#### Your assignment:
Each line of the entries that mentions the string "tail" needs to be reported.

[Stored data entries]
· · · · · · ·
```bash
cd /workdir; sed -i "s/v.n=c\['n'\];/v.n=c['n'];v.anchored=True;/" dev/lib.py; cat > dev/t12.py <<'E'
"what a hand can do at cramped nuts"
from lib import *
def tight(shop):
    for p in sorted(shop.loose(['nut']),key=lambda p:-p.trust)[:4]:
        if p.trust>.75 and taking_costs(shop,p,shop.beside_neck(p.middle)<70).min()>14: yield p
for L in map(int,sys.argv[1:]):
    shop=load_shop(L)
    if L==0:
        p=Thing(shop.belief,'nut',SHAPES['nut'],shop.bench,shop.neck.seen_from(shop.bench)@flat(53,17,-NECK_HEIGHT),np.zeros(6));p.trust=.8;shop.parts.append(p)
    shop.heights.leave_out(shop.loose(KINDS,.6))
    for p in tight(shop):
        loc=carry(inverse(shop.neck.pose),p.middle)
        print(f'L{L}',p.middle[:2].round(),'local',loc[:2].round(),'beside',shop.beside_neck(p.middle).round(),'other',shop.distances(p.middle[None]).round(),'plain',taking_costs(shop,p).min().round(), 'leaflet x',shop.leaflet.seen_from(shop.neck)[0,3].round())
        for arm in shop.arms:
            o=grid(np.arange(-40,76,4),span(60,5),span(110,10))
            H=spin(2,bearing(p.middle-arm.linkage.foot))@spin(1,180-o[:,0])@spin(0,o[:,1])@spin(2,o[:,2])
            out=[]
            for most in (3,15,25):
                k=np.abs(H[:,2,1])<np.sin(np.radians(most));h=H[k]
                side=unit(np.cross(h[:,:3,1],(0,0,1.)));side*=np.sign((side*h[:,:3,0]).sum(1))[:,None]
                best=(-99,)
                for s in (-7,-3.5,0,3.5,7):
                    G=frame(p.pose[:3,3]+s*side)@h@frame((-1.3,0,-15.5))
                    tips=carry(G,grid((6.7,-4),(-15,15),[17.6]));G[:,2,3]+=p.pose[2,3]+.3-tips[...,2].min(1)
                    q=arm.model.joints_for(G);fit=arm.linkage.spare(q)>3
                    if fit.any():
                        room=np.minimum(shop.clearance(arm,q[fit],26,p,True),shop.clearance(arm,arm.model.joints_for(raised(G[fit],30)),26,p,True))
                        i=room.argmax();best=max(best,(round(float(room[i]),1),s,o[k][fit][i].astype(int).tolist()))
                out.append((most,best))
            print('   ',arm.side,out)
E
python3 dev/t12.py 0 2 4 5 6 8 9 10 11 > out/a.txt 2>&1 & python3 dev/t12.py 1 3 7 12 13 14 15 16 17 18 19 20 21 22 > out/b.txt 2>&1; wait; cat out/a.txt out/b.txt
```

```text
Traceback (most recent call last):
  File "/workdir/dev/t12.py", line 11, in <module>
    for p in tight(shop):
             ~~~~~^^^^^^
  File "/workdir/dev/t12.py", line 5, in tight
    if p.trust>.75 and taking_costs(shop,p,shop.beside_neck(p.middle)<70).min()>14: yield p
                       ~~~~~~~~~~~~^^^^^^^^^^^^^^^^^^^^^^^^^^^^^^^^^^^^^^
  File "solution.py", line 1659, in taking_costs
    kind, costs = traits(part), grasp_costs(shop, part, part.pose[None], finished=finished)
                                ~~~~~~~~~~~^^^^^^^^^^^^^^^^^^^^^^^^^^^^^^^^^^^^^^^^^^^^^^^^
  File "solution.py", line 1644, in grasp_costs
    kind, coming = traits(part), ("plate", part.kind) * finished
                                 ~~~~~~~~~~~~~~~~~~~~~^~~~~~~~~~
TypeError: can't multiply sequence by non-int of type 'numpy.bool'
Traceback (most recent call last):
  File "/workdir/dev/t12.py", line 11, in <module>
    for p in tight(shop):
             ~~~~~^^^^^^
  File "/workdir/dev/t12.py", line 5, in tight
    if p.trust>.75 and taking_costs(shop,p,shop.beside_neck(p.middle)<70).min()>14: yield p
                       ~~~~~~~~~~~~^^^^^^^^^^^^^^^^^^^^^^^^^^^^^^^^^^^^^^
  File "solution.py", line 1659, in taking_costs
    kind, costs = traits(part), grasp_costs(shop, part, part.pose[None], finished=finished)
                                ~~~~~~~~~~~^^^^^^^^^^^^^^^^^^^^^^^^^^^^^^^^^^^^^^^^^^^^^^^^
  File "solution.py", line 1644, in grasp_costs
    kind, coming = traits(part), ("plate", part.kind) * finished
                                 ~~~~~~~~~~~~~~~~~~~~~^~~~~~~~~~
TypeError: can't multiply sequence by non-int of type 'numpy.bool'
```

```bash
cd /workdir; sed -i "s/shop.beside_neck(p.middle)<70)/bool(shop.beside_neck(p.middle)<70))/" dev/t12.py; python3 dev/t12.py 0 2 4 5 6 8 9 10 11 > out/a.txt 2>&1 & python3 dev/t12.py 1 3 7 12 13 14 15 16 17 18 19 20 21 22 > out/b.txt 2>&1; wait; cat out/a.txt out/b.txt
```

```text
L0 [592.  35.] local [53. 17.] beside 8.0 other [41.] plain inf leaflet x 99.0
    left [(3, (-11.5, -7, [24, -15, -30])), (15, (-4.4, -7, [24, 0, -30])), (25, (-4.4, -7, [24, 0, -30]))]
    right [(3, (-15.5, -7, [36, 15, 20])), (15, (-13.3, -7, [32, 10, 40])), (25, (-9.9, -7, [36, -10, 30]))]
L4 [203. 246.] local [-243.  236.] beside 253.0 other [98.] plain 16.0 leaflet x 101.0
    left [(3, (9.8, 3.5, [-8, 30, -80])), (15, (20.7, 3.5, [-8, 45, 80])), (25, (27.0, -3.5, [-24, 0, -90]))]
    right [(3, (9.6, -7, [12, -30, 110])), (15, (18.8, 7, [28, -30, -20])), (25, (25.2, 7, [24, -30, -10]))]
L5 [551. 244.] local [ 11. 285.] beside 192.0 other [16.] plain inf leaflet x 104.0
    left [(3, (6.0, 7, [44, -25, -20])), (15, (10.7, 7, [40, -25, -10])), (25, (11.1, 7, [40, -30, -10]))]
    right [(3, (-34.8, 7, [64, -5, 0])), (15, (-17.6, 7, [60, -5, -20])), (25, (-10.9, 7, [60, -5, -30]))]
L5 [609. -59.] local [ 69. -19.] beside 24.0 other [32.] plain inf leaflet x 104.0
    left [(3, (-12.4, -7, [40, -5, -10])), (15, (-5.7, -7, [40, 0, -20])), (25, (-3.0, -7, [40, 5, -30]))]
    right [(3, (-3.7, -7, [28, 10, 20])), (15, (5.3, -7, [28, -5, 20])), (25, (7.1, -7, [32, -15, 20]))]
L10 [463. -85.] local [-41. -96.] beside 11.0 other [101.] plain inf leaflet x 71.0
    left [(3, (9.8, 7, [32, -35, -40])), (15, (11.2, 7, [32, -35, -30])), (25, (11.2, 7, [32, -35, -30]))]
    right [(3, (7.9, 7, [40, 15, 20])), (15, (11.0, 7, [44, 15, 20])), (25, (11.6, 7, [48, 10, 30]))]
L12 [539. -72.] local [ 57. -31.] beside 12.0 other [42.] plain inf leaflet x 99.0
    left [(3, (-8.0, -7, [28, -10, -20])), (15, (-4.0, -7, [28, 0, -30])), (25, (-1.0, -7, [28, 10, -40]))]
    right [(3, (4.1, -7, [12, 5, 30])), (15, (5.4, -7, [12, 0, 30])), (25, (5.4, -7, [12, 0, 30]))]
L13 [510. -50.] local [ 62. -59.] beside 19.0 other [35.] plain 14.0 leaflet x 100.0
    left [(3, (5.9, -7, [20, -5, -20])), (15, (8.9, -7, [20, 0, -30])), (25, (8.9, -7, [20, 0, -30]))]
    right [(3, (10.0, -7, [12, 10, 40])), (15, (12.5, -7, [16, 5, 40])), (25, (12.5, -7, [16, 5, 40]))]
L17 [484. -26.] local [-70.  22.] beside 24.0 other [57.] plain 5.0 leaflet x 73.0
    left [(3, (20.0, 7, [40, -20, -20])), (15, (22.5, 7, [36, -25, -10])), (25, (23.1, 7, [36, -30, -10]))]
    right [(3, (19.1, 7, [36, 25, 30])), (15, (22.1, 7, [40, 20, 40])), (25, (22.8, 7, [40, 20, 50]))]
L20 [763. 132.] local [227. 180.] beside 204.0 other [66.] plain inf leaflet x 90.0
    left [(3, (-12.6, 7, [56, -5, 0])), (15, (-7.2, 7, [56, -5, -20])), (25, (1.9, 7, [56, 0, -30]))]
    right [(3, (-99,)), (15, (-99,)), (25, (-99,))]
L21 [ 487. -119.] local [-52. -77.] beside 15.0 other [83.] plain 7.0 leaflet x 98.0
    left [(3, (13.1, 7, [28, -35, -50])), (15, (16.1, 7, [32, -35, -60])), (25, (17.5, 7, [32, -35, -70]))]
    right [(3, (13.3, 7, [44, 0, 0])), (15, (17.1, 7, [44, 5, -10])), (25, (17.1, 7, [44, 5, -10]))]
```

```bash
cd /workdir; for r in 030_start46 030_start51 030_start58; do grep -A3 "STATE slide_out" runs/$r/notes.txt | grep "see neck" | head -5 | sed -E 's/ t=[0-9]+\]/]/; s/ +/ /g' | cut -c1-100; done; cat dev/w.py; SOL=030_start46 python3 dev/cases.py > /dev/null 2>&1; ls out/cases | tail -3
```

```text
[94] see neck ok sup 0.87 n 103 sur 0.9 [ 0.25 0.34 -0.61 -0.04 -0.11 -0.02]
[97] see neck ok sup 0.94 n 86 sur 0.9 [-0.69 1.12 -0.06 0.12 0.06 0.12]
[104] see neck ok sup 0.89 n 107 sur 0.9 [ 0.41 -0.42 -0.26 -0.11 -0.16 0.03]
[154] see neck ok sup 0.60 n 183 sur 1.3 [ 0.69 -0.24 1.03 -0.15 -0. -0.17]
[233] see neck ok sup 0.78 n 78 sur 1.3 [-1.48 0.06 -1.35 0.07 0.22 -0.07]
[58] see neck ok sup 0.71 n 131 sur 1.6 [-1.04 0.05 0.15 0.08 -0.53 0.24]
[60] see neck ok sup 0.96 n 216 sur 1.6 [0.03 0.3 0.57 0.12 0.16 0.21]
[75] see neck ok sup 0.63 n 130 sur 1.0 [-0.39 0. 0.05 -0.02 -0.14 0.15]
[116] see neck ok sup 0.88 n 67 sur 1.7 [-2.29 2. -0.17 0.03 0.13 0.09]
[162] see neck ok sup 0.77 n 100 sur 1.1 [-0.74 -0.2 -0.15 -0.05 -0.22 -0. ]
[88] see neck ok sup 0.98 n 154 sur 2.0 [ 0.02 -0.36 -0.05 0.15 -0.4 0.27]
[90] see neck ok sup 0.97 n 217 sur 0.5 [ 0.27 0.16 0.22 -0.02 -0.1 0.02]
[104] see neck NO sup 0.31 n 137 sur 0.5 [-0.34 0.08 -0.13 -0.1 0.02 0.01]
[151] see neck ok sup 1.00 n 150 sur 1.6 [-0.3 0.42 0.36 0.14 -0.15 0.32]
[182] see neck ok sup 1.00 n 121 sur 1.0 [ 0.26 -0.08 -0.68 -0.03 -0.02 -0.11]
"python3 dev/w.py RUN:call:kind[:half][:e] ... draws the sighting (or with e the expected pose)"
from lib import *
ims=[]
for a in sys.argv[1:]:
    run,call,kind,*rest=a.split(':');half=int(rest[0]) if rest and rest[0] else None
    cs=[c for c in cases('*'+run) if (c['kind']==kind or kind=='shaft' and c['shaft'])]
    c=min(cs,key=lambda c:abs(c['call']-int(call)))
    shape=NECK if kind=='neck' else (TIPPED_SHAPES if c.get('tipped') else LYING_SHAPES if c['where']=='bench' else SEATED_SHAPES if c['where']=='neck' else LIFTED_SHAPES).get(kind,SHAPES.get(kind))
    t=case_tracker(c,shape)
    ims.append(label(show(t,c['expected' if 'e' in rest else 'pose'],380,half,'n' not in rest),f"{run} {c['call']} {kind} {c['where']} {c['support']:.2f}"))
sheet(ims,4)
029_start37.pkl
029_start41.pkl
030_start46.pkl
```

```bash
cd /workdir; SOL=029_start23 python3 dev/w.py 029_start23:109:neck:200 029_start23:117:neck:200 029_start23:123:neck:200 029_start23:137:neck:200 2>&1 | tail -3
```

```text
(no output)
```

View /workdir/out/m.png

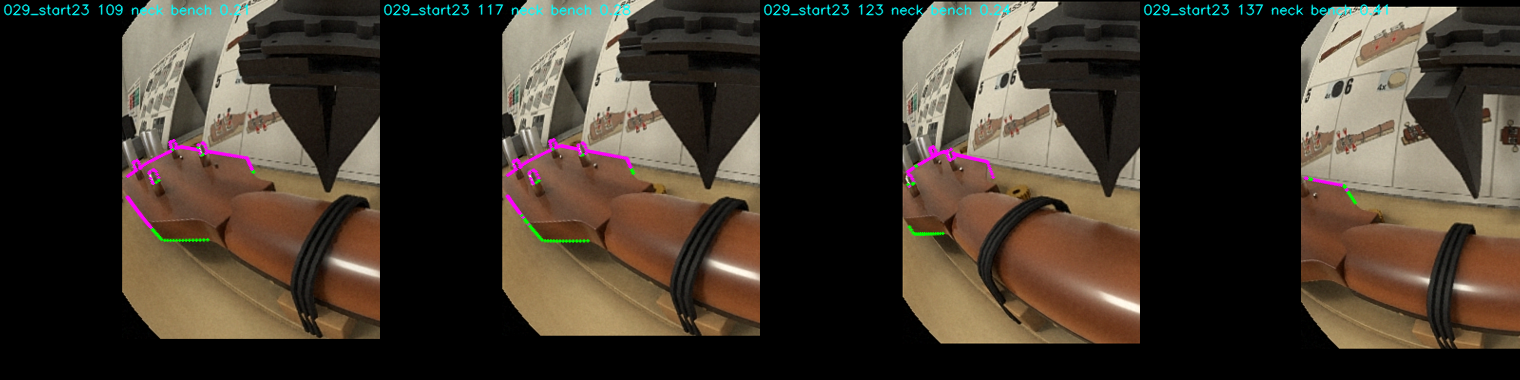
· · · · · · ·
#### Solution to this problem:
cd /workdir; for r in 030_start46 030_start51 030_start58; do grep -A3 "STATE slide_out" runs/$r/notes.txt | grep "see neck" | head -5 | sed -E 's/ t=[0-9]+\]/]/; s/ +/ /g' | cut -c1-100; done; cat dev/w.py; SOL=030_start46 python3 dev/cases.py > /dev/null 2>&1; ls out/cases | tail -3
cd /workdir; SOL=029_start23 python3 dev/w.py 029_start23:109:neck:200 029_start23:117:neck:200 029_start23:123:neck:200 029_start23:137:neck:200 2>&1 | tail -3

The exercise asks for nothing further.